China’s shutdown during the pandemic as well as severe restrictions on entering the US left their mark. And the UK, too, since its exit from the EU, has seen a decline in business travel, in particular from larger German corporations. India has moved up in importance as a destination. Russia, on the other hand, has disappeared from these statistics since the war began.
Climate protection and travel
Within the framework of the EU-wide “Corporate Sustainability Reporting Directive”, which has been in force since this year, more companies will be required to report more specifically than before on the sustainability of their actions and business activities going forward.
However, this rule will not start to apply in practice until the 2024 financial year. This may explain why sustainability reporting is still “not planned” by 29% of companies with more than 500 employees. By contrast SMEs are now carrying out sustainability reporting in the area of mobility much more frequently than just one year ago, with the percentage having risen from 31% to 42%.
The number of companies actively working towards more sustainability in the business travel sector has increased again overall. Today, the first step is increasingly to assess whether a business trip is absolutely necessary. Therefore, the reduction in travel has become the preferred climate-friendly measure or planned measure for almost all companies (90 percent). The switch from air to rail travel, which was partly forced in the first pandemic year 2020, remains the second most popular sustainability measure at 83 per cent.

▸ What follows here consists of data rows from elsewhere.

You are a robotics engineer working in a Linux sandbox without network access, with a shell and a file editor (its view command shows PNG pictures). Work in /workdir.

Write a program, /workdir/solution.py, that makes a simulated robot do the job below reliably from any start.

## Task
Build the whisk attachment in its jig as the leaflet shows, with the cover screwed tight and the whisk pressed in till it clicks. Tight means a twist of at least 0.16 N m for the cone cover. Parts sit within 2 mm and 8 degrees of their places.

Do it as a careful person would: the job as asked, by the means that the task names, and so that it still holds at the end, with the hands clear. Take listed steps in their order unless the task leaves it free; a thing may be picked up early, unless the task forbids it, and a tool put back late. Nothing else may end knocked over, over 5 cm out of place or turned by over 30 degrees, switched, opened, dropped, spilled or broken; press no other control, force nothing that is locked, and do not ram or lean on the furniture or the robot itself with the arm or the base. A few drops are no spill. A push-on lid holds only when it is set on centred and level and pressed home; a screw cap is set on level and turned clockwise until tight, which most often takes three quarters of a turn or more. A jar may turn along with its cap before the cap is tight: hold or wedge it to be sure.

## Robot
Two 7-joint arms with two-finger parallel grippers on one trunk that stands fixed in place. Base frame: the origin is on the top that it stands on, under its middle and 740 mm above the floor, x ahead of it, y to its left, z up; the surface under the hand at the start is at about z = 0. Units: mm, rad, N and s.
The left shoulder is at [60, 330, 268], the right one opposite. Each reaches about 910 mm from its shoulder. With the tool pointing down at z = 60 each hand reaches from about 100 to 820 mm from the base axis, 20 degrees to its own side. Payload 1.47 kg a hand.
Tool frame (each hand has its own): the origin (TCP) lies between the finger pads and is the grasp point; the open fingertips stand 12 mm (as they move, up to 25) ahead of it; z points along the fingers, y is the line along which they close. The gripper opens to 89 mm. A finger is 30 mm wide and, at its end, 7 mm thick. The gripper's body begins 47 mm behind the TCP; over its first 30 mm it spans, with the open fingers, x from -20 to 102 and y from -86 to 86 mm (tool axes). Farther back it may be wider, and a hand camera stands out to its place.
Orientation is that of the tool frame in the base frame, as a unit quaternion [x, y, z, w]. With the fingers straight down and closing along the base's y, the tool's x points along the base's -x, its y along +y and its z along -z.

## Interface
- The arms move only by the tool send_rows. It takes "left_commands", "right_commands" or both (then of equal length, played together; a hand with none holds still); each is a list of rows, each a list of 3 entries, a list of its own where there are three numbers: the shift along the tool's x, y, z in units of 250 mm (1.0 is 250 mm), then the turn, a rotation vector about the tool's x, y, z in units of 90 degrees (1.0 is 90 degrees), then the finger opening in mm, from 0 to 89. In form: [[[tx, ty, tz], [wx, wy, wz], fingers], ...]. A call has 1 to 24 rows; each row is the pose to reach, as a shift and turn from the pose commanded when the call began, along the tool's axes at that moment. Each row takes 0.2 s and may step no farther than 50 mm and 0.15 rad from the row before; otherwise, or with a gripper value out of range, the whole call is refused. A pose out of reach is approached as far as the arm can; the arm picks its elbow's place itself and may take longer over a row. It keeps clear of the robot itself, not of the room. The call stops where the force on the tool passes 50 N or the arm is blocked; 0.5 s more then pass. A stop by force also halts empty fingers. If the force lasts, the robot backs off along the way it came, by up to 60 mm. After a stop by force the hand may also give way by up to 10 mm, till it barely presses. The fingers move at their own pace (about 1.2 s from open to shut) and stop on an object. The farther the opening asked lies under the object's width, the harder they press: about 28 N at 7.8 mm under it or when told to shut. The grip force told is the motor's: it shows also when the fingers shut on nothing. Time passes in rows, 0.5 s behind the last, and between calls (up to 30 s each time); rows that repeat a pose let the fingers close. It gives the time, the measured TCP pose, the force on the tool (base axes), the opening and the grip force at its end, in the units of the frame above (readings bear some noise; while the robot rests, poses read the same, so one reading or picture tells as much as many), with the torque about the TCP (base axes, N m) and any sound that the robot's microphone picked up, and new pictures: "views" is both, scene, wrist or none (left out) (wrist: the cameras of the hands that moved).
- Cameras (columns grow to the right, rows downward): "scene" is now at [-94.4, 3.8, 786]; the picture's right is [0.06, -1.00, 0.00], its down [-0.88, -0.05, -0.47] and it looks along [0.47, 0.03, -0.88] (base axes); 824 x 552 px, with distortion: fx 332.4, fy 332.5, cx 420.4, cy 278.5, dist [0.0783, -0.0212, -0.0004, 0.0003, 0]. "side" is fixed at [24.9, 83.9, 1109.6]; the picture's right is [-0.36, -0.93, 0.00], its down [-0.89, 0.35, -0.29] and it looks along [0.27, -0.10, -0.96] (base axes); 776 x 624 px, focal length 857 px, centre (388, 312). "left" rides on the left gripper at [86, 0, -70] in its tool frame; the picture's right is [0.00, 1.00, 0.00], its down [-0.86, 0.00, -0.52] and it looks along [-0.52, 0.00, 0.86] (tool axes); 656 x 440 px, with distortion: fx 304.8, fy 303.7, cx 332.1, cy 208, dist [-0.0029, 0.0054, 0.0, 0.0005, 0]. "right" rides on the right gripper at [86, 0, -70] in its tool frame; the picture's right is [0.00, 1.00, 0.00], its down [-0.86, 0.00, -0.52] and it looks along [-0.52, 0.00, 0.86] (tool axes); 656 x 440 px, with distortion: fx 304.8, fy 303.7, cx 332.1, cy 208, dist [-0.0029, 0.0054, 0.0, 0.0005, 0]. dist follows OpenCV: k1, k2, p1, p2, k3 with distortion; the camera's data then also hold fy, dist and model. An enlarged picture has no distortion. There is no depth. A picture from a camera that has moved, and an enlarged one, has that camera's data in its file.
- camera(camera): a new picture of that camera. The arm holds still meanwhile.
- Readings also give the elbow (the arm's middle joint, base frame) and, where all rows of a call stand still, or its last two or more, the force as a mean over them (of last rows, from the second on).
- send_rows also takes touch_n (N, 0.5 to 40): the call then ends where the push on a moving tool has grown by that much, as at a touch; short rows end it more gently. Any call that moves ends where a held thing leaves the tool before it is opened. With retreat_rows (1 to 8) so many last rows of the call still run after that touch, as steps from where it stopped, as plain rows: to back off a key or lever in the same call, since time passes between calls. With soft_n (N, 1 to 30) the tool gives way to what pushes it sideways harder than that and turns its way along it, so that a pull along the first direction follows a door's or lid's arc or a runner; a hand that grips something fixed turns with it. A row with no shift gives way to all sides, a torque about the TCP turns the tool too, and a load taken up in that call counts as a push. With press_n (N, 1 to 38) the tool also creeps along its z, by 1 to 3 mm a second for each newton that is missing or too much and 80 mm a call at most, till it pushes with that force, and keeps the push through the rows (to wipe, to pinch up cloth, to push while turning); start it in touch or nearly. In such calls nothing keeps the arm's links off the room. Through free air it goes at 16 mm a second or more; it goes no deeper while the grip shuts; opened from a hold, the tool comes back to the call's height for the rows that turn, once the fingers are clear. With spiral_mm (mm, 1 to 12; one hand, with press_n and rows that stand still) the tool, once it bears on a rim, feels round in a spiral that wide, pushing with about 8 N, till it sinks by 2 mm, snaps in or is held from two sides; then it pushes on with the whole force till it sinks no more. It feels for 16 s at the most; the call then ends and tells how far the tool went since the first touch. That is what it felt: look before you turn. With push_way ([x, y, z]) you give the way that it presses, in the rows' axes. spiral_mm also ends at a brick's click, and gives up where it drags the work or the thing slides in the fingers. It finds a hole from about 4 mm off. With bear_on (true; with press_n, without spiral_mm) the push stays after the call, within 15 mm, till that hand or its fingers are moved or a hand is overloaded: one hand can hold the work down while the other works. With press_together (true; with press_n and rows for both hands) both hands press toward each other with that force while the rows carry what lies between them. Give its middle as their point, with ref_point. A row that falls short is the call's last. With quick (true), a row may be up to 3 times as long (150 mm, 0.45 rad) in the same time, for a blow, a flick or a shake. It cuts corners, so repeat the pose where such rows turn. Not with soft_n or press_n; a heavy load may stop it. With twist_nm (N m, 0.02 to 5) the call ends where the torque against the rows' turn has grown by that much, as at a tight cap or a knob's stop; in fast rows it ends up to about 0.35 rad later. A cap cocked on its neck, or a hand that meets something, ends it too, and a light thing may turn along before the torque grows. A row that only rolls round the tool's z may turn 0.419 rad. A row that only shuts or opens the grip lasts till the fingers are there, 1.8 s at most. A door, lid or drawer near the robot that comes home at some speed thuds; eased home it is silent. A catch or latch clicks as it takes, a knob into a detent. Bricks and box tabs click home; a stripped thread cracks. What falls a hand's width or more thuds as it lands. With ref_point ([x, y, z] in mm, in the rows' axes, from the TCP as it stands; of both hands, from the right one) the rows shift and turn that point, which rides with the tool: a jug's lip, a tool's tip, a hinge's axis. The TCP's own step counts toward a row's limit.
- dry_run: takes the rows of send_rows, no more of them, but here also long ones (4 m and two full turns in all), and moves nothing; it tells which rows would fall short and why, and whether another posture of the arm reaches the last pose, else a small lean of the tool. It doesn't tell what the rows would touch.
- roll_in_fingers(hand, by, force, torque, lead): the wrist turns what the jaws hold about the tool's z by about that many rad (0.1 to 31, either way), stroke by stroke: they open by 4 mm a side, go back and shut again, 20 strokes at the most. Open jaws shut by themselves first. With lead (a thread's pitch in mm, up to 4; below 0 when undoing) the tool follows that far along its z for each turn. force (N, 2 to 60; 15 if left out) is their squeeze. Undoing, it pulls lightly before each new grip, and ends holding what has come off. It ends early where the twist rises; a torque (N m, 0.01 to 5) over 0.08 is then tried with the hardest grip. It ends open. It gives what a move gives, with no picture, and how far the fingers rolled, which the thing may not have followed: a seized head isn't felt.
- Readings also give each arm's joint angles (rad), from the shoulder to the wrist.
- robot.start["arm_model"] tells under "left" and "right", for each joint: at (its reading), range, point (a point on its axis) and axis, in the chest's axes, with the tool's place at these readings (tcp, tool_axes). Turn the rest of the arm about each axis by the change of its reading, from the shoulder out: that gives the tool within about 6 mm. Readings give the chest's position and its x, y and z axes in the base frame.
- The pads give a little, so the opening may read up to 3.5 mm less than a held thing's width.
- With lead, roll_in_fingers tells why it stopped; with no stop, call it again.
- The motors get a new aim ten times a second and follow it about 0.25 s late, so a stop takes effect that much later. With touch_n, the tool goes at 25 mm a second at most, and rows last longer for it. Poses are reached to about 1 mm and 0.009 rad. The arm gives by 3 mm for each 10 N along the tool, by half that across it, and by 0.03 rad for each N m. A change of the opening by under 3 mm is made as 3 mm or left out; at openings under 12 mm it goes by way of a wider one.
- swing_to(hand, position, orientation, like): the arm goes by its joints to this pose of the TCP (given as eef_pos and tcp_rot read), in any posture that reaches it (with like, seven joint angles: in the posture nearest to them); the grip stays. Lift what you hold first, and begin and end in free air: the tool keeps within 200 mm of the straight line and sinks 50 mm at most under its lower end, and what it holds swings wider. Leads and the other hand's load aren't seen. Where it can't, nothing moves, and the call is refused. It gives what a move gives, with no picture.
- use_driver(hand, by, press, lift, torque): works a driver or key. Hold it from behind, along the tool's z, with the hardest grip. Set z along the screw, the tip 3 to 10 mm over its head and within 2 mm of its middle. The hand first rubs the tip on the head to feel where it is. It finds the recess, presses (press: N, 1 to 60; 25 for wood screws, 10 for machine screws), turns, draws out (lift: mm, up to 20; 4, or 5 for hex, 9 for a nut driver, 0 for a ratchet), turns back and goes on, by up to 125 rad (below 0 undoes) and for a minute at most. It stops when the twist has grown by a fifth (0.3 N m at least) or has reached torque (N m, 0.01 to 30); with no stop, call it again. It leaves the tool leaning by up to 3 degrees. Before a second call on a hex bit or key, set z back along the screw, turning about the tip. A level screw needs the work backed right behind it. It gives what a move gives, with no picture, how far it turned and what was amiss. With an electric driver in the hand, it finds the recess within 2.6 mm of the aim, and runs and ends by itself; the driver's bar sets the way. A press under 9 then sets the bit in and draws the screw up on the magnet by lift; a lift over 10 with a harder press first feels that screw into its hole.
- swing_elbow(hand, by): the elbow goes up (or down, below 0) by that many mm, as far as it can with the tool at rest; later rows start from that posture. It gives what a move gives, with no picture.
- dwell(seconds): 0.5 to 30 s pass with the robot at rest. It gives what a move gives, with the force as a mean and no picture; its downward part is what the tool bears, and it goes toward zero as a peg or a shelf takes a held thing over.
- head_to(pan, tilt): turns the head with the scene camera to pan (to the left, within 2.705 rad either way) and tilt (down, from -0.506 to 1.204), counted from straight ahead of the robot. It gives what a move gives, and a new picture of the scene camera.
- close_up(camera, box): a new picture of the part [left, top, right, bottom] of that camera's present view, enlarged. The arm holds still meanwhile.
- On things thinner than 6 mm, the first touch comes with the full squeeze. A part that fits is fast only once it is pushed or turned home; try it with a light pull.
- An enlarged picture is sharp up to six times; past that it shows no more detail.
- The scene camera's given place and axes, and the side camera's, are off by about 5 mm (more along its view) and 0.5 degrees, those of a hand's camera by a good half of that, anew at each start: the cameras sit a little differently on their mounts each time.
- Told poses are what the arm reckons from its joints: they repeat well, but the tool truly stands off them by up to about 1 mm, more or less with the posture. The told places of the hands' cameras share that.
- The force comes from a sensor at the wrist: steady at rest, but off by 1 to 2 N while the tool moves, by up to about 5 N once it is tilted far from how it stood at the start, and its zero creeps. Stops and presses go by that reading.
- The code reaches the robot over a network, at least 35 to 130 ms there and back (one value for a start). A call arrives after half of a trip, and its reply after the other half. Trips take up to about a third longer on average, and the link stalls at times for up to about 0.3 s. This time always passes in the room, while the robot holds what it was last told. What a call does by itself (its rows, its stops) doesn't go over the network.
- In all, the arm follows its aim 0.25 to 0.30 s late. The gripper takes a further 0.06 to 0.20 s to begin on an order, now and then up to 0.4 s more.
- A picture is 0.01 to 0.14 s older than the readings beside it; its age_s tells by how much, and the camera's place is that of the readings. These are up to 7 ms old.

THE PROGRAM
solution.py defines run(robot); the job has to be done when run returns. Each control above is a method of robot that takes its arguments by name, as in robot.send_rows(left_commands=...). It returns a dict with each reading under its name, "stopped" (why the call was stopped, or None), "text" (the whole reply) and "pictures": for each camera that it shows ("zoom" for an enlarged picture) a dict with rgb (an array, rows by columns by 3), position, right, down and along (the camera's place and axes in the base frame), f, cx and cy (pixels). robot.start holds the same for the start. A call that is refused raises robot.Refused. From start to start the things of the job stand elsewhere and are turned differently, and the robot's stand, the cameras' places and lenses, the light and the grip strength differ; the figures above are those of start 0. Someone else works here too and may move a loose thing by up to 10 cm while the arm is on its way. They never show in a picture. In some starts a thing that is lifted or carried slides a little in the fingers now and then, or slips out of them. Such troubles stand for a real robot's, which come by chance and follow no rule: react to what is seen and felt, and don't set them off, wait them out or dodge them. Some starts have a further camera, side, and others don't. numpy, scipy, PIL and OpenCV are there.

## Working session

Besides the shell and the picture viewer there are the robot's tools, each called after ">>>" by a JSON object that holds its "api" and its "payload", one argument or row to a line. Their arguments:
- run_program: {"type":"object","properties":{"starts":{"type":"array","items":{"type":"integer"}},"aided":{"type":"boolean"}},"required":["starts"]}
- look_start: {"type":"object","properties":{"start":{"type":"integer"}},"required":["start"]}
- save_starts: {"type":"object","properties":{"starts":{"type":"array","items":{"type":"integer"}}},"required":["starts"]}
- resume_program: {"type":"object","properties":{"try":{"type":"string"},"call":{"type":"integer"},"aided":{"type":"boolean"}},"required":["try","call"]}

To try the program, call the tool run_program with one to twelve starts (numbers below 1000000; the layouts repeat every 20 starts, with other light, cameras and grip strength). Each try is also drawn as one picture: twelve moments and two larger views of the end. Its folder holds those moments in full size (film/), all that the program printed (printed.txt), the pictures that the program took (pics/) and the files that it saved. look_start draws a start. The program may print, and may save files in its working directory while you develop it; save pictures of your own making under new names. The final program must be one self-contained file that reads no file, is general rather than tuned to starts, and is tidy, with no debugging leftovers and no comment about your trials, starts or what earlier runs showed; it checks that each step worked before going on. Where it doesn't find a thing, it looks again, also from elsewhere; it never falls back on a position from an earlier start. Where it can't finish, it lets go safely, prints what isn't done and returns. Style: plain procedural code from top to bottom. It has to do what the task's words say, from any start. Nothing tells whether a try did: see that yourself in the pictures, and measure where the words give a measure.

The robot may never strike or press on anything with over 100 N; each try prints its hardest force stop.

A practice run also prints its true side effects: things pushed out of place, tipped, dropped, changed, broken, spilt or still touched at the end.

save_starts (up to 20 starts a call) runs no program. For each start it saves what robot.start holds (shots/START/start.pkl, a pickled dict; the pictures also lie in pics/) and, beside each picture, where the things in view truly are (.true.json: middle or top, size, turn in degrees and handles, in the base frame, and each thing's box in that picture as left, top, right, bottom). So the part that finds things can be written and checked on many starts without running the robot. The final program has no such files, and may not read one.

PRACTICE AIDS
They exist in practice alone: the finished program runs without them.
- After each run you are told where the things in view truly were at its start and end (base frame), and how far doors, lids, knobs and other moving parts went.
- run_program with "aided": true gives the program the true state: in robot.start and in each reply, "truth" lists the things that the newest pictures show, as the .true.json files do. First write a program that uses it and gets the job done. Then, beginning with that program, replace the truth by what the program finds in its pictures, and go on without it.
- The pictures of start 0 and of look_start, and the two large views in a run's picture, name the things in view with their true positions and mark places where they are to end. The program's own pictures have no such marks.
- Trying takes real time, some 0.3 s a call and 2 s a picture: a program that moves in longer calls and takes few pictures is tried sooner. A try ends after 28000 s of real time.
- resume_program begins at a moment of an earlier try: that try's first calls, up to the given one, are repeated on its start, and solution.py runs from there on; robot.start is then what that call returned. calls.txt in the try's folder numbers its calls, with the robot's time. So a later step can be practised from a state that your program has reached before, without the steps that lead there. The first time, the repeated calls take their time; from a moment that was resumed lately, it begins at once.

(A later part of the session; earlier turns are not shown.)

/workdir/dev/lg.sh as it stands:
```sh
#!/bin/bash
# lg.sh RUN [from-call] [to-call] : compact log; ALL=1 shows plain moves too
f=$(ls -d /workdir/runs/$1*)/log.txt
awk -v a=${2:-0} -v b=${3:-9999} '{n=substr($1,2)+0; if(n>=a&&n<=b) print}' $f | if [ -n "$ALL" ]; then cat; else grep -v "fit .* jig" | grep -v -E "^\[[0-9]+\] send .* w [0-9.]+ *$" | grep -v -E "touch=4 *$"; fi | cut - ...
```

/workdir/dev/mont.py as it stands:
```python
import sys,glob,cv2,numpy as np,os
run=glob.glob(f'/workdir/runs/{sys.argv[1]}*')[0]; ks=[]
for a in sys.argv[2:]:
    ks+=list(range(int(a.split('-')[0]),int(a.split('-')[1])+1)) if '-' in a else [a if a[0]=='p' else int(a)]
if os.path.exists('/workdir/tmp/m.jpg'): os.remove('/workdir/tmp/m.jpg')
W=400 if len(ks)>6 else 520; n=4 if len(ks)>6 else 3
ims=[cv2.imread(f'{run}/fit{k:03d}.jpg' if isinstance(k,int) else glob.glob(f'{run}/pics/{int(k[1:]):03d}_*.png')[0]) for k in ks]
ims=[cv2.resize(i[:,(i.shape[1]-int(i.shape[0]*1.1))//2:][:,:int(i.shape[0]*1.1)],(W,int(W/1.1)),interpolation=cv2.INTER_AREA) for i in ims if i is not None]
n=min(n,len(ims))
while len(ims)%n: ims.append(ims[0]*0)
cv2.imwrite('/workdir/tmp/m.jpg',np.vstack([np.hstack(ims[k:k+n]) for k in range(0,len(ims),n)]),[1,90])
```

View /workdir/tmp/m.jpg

Incentivising sustainable business travel
Sustainable offerings for employees are still on the rise. This includes, for example, cycle-to-work arrangements or commuter tickets. In the meantime, more than 80 per cent of companies use or plan to use climate-friendly offerings. However, in practice there is a gap between what companies want to happen and the action taken by travellers. The larger the organisation, the more likely it is for employees to expect their company to take the initiative and lay down rules.1 But if it is up to the travellers themselves, incentivisation can direct them towards making more sustainable decisions. “As our results show, there are already ways to motivate travellers to act more sustainably, for instance with vouchers for organic shops, sports and free-time activities or discounts on booking city bikes or e-scooters. There is almost no limit tocreativity in this area and good ideas are essential. Innovative and targeted concepts need to be created to further harmonise necessary business travel and the achievement of the climate goals going forward”, says Inge Pirner of the latest data coming from the business travel sector.
The current edition of the VDR Business Travel Report can be obtained free of charge at www.geschaeftsreiseanalyse.de.
About the VDR Business Travel Report
As in previous years, the statistical universe for the study is constituted by all businesses that have their headquarters in Germany – including those that have operations abroad – and organisations in the public sector with ten or more employees. Between January and April 2023, 800 computer-assisted telephone and online interviews were conducted with persons who are responsible for managing business travel or who are authorised by their organisations to provide the relevant data. The responses to qualitative questions reflect the situation at the time of the survey, while all others are based on the 2022 figures. The Business Travel Report 2023 is published with the kind support of: AirPlus International, American Express, BWH Hotels Central Europe, FCM Travel, Lufthansa Group and Uber for Business.